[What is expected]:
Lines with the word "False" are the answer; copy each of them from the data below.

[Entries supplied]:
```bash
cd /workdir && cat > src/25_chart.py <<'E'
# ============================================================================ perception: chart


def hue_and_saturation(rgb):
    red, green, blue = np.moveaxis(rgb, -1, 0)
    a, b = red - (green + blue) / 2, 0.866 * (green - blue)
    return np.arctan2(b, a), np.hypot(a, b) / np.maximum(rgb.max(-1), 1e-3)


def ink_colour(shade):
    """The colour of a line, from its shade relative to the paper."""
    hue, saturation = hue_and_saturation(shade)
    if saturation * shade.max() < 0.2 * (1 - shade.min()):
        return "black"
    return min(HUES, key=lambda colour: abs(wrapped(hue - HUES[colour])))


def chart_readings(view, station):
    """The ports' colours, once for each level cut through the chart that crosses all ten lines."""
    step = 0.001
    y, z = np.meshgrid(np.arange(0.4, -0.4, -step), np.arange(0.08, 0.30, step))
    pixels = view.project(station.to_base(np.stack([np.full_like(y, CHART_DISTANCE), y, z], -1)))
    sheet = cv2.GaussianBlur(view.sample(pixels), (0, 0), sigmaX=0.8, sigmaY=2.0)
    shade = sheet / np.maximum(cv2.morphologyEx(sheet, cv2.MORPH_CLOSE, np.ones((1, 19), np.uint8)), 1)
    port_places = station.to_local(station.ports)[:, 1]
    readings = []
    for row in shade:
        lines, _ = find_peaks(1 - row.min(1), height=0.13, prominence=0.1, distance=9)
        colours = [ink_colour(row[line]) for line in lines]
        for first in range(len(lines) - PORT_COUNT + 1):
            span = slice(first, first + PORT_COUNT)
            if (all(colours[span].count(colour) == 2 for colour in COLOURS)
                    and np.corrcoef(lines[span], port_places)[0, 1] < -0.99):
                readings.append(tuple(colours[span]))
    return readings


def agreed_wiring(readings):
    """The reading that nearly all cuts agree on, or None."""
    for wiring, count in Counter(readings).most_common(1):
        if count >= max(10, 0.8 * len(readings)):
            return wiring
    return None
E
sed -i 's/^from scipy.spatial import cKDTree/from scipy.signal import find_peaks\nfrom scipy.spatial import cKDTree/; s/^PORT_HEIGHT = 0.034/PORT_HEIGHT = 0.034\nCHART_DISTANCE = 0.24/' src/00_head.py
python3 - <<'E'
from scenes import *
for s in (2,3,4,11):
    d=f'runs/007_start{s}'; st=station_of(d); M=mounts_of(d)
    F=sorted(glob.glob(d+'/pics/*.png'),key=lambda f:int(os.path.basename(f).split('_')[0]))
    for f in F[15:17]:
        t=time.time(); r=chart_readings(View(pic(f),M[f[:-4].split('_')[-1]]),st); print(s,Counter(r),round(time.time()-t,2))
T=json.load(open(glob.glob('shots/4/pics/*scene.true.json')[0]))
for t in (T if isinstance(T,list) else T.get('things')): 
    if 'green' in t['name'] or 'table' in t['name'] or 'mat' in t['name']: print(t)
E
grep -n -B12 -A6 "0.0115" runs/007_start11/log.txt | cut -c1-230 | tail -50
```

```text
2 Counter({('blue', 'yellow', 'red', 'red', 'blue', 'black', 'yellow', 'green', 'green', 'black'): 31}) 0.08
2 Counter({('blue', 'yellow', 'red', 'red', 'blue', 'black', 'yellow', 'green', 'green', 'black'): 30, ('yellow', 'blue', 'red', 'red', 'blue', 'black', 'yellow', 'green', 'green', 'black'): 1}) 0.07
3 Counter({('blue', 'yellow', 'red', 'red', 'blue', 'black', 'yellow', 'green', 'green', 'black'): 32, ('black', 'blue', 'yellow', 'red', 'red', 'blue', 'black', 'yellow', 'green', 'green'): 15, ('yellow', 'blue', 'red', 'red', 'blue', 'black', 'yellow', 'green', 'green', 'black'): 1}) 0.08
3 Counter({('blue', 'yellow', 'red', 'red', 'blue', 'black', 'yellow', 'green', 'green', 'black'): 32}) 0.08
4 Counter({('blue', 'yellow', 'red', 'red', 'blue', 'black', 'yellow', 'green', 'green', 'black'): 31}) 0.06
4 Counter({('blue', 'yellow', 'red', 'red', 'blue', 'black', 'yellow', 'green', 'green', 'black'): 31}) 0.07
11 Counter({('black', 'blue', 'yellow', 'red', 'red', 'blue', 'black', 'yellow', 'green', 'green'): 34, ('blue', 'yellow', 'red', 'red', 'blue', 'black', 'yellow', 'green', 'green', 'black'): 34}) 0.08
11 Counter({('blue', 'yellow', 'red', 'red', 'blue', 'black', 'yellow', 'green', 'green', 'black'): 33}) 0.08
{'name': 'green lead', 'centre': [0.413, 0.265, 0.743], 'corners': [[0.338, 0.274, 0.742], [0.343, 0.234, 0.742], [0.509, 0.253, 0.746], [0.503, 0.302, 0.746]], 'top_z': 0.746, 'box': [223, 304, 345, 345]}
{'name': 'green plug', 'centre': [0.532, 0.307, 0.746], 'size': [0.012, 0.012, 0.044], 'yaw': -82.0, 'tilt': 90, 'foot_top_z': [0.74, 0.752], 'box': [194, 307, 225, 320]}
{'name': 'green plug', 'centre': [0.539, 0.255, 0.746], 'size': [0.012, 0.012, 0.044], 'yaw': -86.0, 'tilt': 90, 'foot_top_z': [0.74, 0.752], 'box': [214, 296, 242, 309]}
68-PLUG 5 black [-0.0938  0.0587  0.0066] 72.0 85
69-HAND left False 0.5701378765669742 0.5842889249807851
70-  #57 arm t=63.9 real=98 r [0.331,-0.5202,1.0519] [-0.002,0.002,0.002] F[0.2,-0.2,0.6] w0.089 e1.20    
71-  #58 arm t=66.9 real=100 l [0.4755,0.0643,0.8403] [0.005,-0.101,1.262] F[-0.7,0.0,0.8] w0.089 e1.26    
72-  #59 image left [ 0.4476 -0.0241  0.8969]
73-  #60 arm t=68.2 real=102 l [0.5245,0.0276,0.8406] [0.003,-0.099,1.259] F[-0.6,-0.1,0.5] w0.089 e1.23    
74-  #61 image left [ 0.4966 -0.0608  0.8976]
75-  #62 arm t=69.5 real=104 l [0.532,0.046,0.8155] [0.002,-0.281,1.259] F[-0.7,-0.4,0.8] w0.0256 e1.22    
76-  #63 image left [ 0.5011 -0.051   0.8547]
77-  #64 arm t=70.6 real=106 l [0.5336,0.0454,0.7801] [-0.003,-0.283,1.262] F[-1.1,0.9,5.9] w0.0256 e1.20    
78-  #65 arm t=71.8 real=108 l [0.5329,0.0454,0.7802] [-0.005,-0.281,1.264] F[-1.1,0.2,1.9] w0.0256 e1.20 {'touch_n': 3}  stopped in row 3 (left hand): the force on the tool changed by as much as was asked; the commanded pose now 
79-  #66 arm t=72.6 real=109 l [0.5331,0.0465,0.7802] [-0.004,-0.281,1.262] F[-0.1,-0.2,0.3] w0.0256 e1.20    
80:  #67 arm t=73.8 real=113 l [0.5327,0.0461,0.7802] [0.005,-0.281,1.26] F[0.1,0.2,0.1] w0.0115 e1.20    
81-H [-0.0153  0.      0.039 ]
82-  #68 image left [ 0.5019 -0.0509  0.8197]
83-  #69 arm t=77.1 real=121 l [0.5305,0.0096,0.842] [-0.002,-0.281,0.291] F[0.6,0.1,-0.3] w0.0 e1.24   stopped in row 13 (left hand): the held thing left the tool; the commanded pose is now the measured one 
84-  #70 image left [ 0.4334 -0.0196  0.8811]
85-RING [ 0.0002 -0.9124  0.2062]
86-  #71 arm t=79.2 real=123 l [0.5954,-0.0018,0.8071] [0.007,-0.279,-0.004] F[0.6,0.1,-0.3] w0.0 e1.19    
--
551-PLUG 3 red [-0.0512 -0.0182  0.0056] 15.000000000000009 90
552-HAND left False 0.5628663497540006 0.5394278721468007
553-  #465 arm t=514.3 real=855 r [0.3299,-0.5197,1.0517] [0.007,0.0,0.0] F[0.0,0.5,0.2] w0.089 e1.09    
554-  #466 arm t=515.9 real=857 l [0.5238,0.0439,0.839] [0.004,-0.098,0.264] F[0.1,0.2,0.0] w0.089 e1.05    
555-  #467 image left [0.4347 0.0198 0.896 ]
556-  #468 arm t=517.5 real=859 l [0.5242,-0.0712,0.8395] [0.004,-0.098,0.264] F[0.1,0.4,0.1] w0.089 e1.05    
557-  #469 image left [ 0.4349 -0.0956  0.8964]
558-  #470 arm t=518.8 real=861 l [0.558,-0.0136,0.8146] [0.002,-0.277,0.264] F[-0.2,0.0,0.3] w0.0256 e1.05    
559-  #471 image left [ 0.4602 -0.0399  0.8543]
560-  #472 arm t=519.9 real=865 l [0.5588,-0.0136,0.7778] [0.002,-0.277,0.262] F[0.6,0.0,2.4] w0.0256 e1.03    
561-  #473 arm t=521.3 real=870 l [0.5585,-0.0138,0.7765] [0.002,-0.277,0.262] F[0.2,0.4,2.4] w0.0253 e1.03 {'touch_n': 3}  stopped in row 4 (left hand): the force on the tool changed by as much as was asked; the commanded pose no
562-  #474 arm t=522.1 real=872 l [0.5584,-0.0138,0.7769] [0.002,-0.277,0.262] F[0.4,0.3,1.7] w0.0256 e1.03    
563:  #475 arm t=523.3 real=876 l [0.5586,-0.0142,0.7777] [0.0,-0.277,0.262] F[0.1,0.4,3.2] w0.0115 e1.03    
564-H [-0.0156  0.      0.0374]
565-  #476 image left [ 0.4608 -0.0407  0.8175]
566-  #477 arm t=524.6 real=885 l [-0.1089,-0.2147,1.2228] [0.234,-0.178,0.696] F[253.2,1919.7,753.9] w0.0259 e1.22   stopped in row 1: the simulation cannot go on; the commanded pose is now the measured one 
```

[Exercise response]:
69-HAND left False 0.5701378765669742 0.5842889249807851
552-HAND left False 0.5628663497540006 0.5394278721468007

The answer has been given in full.